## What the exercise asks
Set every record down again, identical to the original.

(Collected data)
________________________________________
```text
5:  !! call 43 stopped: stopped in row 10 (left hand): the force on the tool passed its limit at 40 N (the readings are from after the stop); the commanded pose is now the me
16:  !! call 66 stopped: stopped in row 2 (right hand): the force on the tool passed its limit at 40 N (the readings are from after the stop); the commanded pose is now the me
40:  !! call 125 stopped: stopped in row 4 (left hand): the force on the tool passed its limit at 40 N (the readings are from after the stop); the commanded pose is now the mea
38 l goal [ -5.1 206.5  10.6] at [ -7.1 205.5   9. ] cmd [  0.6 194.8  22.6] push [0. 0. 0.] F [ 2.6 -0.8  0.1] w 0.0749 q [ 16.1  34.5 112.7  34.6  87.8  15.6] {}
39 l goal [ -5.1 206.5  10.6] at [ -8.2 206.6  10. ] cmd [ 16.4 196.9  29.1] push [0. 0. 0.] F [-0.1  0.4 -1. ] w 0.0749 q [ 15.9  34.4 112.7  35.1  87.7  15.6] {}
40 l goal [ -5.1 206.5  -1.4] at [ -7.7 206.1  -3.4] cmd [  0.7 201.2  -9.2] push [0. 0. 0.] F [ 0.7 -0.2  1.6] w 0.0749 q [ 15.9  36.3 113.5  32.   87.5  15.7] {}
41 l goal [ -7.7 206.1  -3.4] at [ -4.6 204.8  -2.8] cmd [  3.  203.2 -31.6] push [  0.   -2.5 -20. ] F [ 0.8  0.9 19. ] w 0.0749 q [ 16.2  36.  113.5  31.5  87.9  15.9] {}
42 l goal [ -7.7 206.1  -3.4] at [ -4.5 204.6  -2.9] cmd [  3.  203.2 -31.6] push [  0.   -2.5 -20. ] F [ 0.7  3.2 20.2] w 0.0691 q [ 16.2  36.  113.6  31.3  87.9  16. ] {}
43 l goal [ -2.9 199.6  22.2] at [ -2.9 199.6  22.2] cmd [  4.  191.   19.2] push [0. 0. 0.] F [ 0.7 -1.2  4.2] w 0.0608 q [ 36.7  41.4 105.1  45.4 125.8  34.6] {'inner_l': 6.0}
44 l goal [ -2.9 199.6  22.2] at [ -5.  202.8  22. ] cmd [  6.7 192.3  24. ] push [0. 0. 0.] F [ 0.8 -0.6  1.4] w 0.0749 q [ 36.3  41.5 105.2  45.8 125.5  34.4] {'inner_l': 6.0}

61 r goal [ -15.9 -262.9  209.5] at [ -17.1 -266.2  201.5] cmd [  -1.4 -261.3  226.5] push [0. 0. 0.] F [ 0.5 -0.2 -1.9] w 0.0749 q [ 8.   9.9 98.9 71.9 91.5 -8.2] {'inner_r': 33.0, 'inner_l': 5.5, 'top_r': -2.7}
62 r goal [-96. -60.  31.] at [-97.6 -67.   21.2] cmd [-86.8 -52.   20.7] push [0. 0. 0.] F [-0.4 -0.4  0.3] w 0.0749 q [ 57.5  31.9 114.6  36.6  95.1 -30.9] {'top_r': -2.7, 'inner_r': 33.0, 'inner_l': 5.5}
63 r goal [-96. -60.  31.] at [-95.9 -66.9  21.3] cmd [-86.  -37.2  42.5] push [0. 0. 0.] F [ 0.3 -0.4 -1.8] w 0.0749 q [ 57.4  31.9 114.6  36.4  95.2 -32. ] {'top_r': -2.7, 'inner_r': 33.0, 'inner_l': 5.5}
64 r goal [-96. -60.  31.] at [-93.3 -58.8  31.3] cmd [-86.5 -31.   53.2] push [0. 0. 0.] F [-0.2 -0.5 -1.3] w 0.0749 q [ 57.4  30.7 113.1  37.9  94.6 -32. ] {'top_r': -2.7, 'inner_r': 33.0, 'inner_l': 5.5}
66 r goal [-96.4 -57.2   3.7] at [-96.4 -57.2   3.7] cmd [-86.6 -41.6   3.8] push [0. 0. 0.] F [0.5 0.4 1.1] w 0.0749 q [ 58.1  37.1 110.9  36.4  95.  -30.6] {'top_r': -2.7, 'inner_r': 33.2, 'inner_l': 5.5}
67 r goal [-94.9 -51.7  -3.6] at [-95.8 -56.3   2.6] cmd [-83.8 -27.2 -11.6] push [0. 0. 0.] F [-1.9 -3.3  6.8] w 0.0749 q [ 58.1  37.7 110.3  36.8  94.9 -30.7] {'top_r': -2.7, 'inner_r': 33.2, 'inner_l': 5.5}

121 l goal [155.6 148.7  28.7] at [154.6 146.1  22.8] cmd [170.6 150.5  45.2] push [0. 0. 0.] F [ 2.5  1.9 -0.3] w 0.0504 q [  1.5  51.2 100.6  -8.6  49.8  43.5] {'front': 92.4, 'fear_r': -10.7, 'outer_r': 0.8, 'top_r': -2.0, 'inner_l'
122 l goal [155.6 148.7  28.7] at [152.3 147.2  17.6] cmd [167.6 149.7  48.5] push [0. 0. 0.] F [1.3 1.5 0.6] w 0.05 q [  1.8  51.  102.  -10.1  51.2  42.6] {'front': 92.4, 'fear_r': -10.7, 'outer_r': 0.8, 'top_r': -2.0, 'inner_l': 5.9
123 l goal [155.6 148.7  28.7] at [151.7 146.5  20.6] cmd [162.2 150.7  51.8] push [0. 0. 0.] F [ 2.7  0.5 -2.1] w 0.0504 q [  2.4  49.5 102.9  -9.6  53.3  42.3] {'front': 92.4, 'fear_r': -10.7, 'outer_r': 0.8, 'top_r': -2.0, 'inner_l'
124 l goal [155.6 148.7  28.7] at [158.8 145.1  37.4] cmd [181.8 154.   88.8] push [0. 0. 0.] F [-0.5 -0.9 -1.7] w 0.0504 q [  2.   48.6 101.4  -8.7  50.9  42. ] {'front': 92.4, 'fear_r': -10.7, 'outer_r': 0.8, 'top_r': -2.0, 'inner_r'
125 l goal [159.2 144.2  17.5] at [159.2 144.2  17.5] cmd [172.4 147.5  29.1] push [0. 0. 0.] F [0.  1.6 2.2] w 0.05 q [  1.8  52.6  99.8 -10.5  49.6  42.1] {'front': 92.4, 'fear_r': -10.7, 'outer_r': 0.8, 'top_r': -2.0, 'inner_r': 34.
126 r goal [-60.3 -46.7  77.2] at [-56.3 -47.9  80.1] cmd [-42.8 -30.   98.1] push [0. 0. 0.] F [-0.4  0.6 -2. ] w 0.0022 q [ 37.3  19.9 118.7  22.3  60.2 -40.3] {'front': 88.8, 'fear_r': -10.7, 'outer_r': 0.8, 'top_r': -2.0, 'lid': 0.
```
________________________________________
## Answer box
```text
5:  !! call 43 stopped: stopped in row 10 (left hand): the force on the tool passed its limit at 40 N (the readings are from after the stop); the commanded pose is now the me
16:  !! call 66 stopped: stopped in row 2 (right hand): the force on the tool passed its limit at 40 N (the readings are from after the stop); the commanded pose is now the me
40:  !! call 125 stopped: stopped in row 4 (left hand): the force on the tool passed its limit at 40 N (the readings are from after the stop); the commanded pose is now the mea
38 l goal [ -5.1 206.5  10.6] at [ -7.1 205.5   9. ] cmd [  0.6 194.8  22.6] push [0. 0. 0.] F [ 2.6 -0.8  0.1] w 0.0749 q [ 16.1  34.5 112.7  34.6  87.8  15.6] {}
39 l goal [ -5.1 206.5  10.6] at [ -8.2 206.6  10. ] cmd [ 16.4 196.9  29.1] push [0. 0. 0.] F [-0.1  0.4 -1. ] w 0.0749 q [ 15.9  34.4 112.7  35.1  87.7  15.6] {}
40 l goal [ -5.1 206.5  -1.4] at [ -7.7 206.1  -3.4] cmd [  0.7 201.2  -9.2] push [0. 0. 0.] F [ 0.7 -0.2  1.6] w 0.0749 q [ 15.9  36.3 113.5  32.   87.5  15.7] {}
41 l goal [ -7.7 206.1  -3.4] at [ -4.6 204.8  -2.8] cmd [  3.  203.2 -31.6] push [  0.   -2.5 -20. ] F [ 0.8  0.9 19. ] w 0.0749 q [ 16.2  36.  113.5  31.5  87.9  15.9] {}
42 l goal [ -7.7 206.1  -3.4] at [ -4.5 204.6  -2.9] cmd [  3.  203.2 -31.6] push [  0.   -2.5 -20. ] F [ 0.7  3.2 20.2] w 0.0691 q [ 16.2  36.  113.6  31.3  87.9  16. ] {}
43 l goal [ -2.9 199.6  22.2] at [ -2.9 199.6  22.2] cmd [  4.  191.   19.2] push [0. 0. 0.] F [ 0.7 -1.2  4.2] w 0.0608 q [ 36.7  41.4 105.1  45.4 125.8  34.6] {'inner_l': 6.0}
44 l goal [ -2.9 199.6  22.2] at [ -5.  202.8  22. ] cmd [  6.7 192.3  24. ] push [0. 0. 0.] F [ 0.8 -0.6  1.4] w 0.0749 q [ 36.3  41.5 105.2  45.8 125.5  34.4] {'inner_l': 6.0}

61 r goal [ -15.9 -262.9  209.5] at [ -17.1 -266.2  201.5] cmd [  -1.4 -261.3  226.5] push [0. 0. 0.] F [ 0.5 -0.2 -1.9] w 0.0749 q [ 8.   9.9 98.9 71.9 91.5 -8.2] {'inner_r': 33.0, 'inner_l': 5.5, 'top_r': -2.7}
62 r goal [-96. -60.  31.] at [-97.6 -67.   21.2] cmd [-86.8 -52.   20.7] push [0. 0. 0.] F [-0.4 -0.4  0.3] w 0.0749 q [ 57.5  31.9 114.6  36.6  95.1 -30.9] {'top_r': -2.7, 'inner_r': 33.0, 'inner_l': 5.5}
63 r goal [-96. -60.  31.] at [-95.9 -66.9  21.3] cmd [-86.  -37.2  42.5] push [0. 0. 0.] F [ 0.3 -0.4 -1.8] w 0.0749 q [ 57.4  31.9 114.6  36.4  95.2 -32. ] {'top_r': -2.7, 'inner_r': 33.0, 'inner_l': 5.5}
64 r goal [-96. -60.  31.] at [-93.3 -58.8  31.3] cmd [-86.5 -31.   53.2] push [0. 0. 0.] F [-0.2 -0.5 -1.3] w 0.0749 q [ 57.4  30.7 113.1  37.9  94.6 -32. ] {'top_r': -2.7, 'inner_r': 33.0, 'inner_l': 5.5}
66 r goal [-96.4 -57.2   3.7] at [-96.4 -57.2   3.7] cmd [-86.6 -41.6   3.8] push [0. 0. 0.] F [0.5 0.4 1.1] w 0.0749 q [ 58.1  37.1 110.9  36.4  95.  -30.6] {'top_r': -2.7, 'inner_r': 33.2, 'inner_l': 5.5}
67 r goal [-94.9 -51.7  -3.6] at [-95.8 -56.3   2.6] cmd [-83.8 -27.2 -11.6] push [0. 0. 0.] F [-1.9 -3.3  6.8] w 0.0749 q [ 58.1  37.7 110.3  36.8  94.9 -30.7] {'top_r': -2.7, 'inner_r': 33.2, 'inner_l': 5.5}

121 l goal [155.6 148.7  28.7] at [154.6 146.1  22.8] cmd [170.6 150.5  45.2] push [0. 0. 0.] F [ 2.5  1.9 -0.3] w 0.0504 q [  1.5  51.2 100.6  -8.6  49.8  43.5] {'front': 92.4, 'fear_r': -10.7, 'outer_r': 0.8, 'top_r': -2.0, 'inner_l'
122 l goal [155.6 148.7  28.7] at [152.3 147.2  17.6] cmd [167.6 149.7  48.5] push [0. 0. 0.] F [1.3 1.5 0.6] w 0.05 q [  1.8  51.  102.  -10.1  51.2  42.6] {'front': 92.4, 'fear_r': -10.7, 'outer_r': 0.8, 'top_r': -2.0, 'inner_l': 5.9
123 l goal [155.6 148.7  28.7] at [151.7 146.5  20.6] cmd [162.2 150.7  51.8] push [0. 0. 0.] F [ 2.7  0.5 -2.1] w 0.0504 q [  2.4  49.5 102.9  -9.6  53.3  42.3] {'front': 92.4, 'fear_r': -10.7, 'outer_r': 0.8, 'top_r': -2.0, 'inner_l'
124 l goal [155.6 148.7  28.7] at [158.8 145.1  37.4] cmd [181.8 154.   88.8] push [0. 0. 0.] F [-0.5 -0.9 -1.7] w 0.0504 q [  2.   48.6 101.4  -8.7  50.9  42. ] {'front': 92.4, 'fear_r': -10.7, 'outer_r': 0.8, 'top_r': -2.0, 'inner_r'
125 l goal [159.2 144.2  17.5] at [159.2 144.2  17.5] cmd [172.4 147.5  29.1] push [0. 0. 0.] F [0.  1.6 2.2] w 0.05 q [  1.8  52.6  99.8 -10.5  49.6  42.1] {'front': 92.4, 'fear_r': -10.7, 'outer_r': 0.8, 'top_r': -2.0, 'inner_r': 34.
126 r goal [-60.3 -46.7  77.2] at [-56.3 -47.9  80.1] cmd [-42.8 -30.   98.1] push [0. 0. 0.] F [-0.4  0.6 -2. ] w 0.0022 q [ 37.3  19.9 118.7  22.3  60.2 -40.3] {'front': 88.8, 'fear_r': -10.7, 'outer_r': 0.8, 'top_r': -2.0, 'lid': 0.
```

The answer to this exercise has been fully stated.